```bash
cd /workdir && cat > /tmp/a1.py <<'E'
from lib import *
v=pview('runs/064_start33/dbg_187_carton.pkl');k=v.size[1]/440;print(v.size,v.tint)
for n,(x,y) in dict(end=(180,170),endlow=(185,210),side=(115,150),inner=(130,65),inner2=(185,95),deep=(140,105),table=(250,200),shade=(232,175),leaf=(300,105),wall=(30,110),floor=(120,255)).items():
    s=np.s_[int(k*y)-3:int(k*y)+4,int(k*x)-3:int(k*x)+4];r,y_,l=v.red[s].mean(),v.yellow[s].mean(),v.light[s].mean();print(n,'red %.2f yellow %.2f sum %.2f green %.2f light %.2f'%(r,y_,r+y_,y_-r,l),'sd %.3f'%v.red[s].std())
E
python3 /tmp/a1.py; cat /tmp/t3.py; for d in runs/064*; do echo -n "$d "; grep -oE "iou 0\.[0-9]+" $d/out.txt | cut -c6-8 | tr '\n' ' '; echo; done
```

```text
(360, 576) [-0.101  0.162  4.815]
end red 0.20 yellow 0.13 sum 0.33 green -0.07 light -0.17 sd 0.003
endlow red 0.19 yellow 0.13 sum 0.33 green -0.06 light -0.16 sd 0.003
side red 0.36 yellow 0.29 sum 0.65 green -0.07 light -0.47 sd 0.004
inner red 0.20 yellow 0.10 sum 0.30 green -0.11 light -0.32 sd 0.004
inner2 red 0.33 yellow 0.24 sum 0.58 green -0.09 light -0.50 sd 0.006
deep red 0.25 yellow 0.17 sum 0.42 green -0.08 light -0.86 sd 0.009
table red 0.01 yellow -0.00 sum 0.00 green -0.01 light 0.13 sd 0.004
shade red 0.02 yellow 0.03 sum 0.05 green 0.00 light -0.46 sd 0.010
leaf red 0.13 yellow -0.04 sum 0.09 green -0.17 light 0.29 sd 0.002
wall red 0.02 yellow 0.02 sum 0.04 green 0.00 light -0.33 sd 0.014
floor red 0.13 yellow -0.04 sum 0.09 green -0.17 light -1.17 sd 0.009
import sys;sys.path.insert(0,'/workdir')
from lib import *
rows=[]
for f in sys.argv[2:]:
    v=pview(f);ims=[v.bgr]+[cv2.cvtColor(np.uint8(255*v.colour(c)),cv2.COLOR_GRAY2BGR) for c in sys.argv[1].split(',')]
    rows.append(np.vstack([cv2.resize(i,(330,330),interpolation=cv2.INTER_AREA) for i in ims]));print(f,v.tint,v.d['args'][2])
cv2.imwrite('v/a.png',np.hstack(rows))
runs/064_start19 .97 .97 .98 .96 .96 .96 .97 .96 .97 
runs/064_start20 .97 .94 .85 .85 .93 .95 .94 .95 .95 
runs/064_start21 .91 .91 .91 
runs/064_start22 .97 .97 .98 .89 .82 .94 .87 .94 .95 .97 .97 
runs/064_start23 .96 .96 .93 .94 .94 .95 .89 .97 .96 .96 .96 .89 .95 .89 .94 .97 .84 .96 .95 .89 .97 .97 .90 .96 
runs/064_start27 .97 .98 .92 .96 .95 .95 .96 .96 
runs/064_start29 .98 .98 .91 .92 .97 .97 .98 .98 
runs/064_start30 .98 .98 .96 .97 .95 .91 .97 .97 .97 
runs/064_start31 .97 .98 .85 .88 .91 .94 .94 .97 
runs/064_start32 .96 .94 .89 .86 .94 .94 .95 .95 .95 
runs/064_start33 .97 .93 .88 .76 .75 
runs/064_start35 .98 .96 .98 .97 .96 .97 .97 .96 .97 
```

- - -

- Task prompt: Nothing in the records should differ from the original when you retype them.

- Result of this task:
```bash
cd /workdir && cat > /tmp/a1.py <<'E'
from lib import *
v=pview('runs/064_start33/dbg_187_carton.pkl');k=v.size[1]/440;print(v.size,v.tint)
for n,(x,y) in dict(end=(180,170),endlow=(185,210),side=(115,150),inner=(130,65),inner2=(185,95),deep=(140,105),table=(250,200),shade=(232,175),leaf=(300,105),wall=(30,110),floor=(120,255)).items():
    s=np.s_[int(k*y)-3:int(k*y)+4,int(k*x)-3:int(k*x)+4];r,y_,l=v.red[s].mean(),v.yellow[s].mean(),v.light[s].mean();print(n,'red %.2f yellow %.2f sum %.2f green %.2f light %.2f'%(r,y_,r+y_,y_-r,l),'sd %.3f'%v.red[s].std())
E
python3 /tmp/a1.py; cat /tmp/t3.py; for d in runs/064*; do echo -n "$d "; grep -oE "iou 0\.[0-9]+" $d/out.txt | cut -c6-8 | tr '\n' ' '; echo; done
```

```text
(360, 576) [-0.101  0.162  4.815]
end red 0.20 yellow 0.13 sum 0.33 green -0.07 light -0.17 sd 0.003
endlow red 0.19 yellow 0.13 sum 0.33 green -0.06 light -0.16 sd 0.003
side red 0.36 yellow 0.29 sum 0.65 green -0.07 light -0.47 sd 0.004
inner red 0.20 yellow 0.10 sum 0.30 green -0.11 light -0.32 sd 0.004
inner2 red 0.33 yellow 0.24 sum 0.58 green -0.09 light -0.50 sd 0.006
deep red 0.25 yellow 0.17 sum 0.42 green -0.08 light -0.86 sd 0.009
table red 0.01 yellow -0.00 sum 0.00 green -0.01 light 0.13 sd 0.004
shade red 0.02 yellow 0.03 sum 0.05 green 0.00 light -0.46 sd 0.010
leaf red 0.13 yellow -0.04 sum 0.09 green -0.17 light 0.29 sd 0.002
wall red 0.02 yellow 0.02 sum 0.04 green 0.00 light -0.33 sd 0.014
floor red 0.13 yellow -0.04 sum 0.09 green -0.17 light -1.17 sd 0.009
import sys;sys.path.insert(0,'/workdir')
from lib import *
rows=[]
for f in sys.argv[2:]:
    v=pview(f);ims=[v.bgr]+[cv2.cvtColor(np.uint8(255*v.colour(c)),cv2.COLOR_GRAY2BGR) for c in sys.argv[1].split(',')]
    rows.append(np.vstack([cv2.resize(i,(330,330),interpolation=cv2.INTER_AREA) for i in ims]));print(f,v.tint,v.d['args'][2])
cv2.imwrite('v/a.png',np.hstack(rows))
runs/064_start19 .97 .97 .98 .96 .96 .96 .97 .96 .97 
runs/064_start20 .97 .94 .85 .85 .93 .95 .94 .95 .95 
runs/064_start21 .91 .91 .91 
runs/064_start22 .97 .97 .98 .89 .82 .94 .87 .94 .95 .97 .97 
runs/064_start23 .96 .96 .93 .94 .94 .95 .89 .97 .96 .96 .96 .89 .95 .89 .94 .97 .84 .96 .95 .89 .97 .97 .90 .96 
runs/064_start27 .97 .98 .92 .96 .95 .95 .96 .96 
runs/064_start29 .98 .98 .91 .92 .97 .97 .98 .98 
runs/064_start30 .98 .98 .96 .97 .95 .91 .97 .97 .97 
runs/064_start31 .97 .98 .85 .88 .91 .94 .94 .97 
runs/064_start32 .96 .94 .89 .86 .94 .94 .95 .95 .95 
runs/064_start33 .97 .93 .88 .76 .75 
runs/064_start35 .98 .96 .98 .97 .96 .97 .97 .96 .97 
```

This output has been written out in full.